I'm going to suggest telling her that you need to some to move on before being just friends. Just because being friends does mean accepting that she could possibly start dating someone else and you'll have to be supportive as her friend and it doesn't seem like you're ready for that. [ lightoftruth's advice column | Ask lightoftruth A Question ]
Razhie answered Tuesday January 14 2014, 8:11 am: You have to respect what she says to you.
If she says she only wants to be friends, you have two choices: You can be her friend, or you can not be her friend.
If you really think that you can't be 'just friends', that's fine, just be honest with her. Tell her that being 'just friends' is going to be really hard for you, and that you need some time apart to mourn the relationship before you will be (if you ever will be) able to be friends.
But you can't just pretend things are going to go on the same. She said she doesn't want to date anymore. As upsetting as that might be, you can't pretend that she didn't say that.
So cry it out, go ahead and be upset, but then decide whether you feel you can be a friend to her right now or not, and let her know what you decide. [ Razhie's advice column | Ask Razhie A Question ]

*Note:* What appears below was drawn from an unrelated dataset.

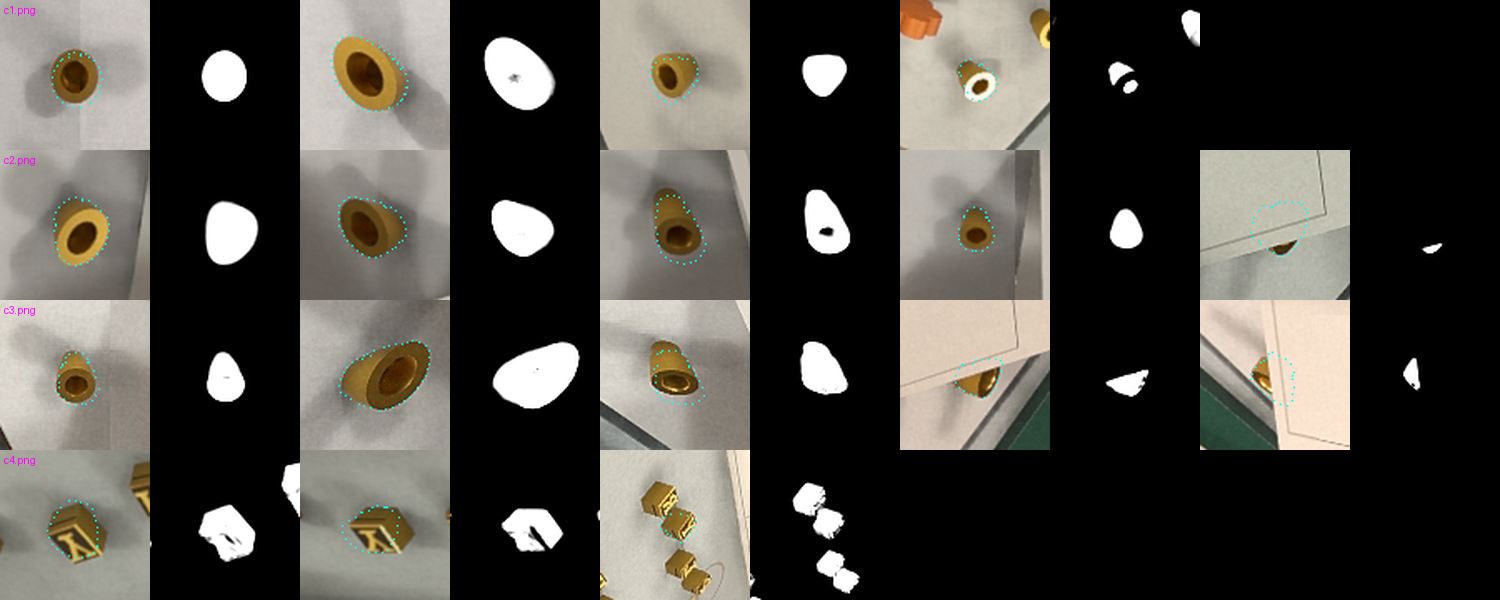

Xui answered Tuesday January 14 2014, 8:10 am: If you respect her as a person then respect her request to just remain friends. Sometimes in life people grow apart and move on. I am not saying it is headed down that road but if she doesn't want to be in a relationship then I would respect her choice. If she decides to go her separate ways down the line, Then it was never meant to be. [ Xui's advice column | Ask Xui A Question ]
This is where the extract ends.